The list of images and the corresponding steering angles are loaded into the memory before training starts. The generator maintains an index array to this list. The index array is first shuffled, and again when the whole image list has been processed. In the generator loop, preprocessed images are retrieved and placed into the batch array. When a whole batch is generated, it is given to the model.

5. Training

After numerous trials and errors, the following training method was used:

  1. First train the model using (almost) all center images (1 epoch only).
  2. Test the model how good it performs on a simulator. The model is saved after each epoch.
  3. Do some thinking, adjust parameters (mainly image preprocessing, image sampling), and iterate 1. and 2.
  4. After a well performing model has been found (it is the car can drive up to the bridge or over it), start training recovery (back to the center lane) behaviour. Use side camera images for that. Training is done by fine-tuning the model from step 1-3.
  5. Stop when the car passes both tracks (without too much swinging from side to side)

Steps 4 and 5 should add the ‘return to center’ behaviour to the model with the help of left and right cameras. In this phase I had to adjust two things. First, the steering angle adjustment of the camera image, and secondly the amount of batches/epochs to add to original model.

It was quite easy to add the recovery feature by adding big enough shift to the angle (to the opposite direction). However this easily made the car squirm around on the straight road. Remedy to this was to proportionally adjust the angle depending on the original steering angle. The bigger the angle the larger the adjustment. And other way round, on the straight section, there should be very little adjustment.

camera_corr = abs(angle) * np.random.uniform(2.0,4.0)
# left camera: pos==0, right camera: pos==2
 angle = angle +  (pos * -camera_corr + camera_corr)

The other question was, how to train for the recovery. Surprisingly only one epoch and 1/4 of the training data was needed.

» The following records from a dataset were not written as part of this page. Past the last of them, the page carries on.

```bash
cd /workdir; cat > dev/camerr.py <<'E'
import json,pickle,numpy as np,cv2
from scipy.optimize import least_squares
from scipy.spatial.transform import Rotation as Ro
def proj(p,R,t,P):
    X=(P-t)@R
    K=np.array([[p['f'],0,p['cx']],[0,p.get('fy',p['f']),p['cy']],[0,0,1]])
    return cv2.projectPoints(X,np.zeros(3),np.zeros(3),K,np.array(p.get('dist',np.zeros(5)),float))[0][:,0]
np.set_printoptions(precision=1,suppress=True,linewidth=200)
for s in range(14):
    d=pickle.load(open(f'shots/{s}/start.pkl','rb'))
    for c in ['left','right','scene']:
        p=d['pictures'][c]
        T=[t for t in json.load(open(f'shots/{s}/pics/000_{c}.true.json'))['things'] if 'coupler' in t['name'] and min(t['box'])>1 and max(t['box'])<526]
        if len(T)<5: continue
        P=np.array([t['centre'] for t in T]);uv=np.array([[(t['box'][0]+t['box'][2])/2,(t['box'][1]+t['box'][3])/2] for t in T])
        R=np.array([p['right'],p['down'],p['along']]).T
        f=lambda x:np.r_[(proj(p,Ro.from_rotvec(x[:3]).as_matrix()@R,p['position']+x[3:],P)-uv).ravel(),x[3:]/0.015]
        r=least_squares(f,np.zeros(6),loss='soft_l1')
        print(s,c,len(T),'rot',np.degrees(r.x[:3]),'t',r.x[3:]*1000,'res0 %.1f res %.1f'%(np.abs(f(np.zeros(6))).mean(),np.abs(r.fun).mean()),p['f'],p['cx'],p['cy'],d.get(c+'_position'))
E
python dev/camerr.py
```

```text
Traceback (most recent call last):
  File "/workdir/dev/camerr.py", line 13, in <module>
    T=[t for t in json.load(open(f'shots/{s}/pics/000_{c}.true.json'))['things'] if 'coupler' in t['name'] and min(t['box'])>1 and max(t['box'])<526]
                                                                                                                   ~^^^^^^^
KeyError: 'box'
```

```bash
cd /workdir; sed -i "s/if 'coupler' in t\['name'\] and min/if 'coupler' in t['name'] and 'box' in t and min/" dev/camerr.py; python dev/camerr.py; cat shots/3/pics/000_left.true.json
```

  • this is 1/8 of left camera and 1/8 of right camera images. It is randomly selected in the generator which on of the side cameras to use.

6. Validating and Testing

Initially, I used validation data set for tracking how well augmented data matched to original data set, and to find out which is the best training epoch. When image size was 90x270, randomly shifted crops were selected to validation data set.

After moving to 90x320 images, no shifted images were used. Also, at this point was quite clear, that only one epoch of all images is enough to produce the basic weight set, so no validation was needed.

The model was validated on the training track. And also tested on the testing track. Because the car could drive autonomously both tracks, the model was assumed good enough.

7. Code and Files

  • nvidia_keras.ipynb: Jupiter Notebook that contain all kind of experiments, but also the code that was used to produce the model.
  • model.py: the code that produced the model. NOTE: This code has not been run ever from this file! The content is extract from nvidia_keras.ipynb only to clarify which part of the notebook code contributes to the model.
  • drive.py: Data producer for the simulator, originally from Udacity. I added some image preprocessing and naive dynamic throttling, which tries to keep steady 20 mph speed (without too much luck - more serious effort is needed here)
  • model.json: loadable Keras model
  • model.h5: weights for the model

8. Improvements

  • Although being much better than early versions, the car still don't track very well on straight sections.
  • Throttling good be better controlled
  • Data augmenting could be useful for more generalized use cases (more different tracks)
  • If programmatic validation is needed, the augmentation is easily added to the generator.

9. Conclusion

The project required a lot of work, and moments of despair could not have been avoided. On the other hand, it also taught many things. I have enjoyed the numerous blog posts of the fellow students and all slack conversations. It is wonderful how the same goal can be achieved in so many ways. The importance of good quality data, and reuse of existing neural network architectures are two big things to take home.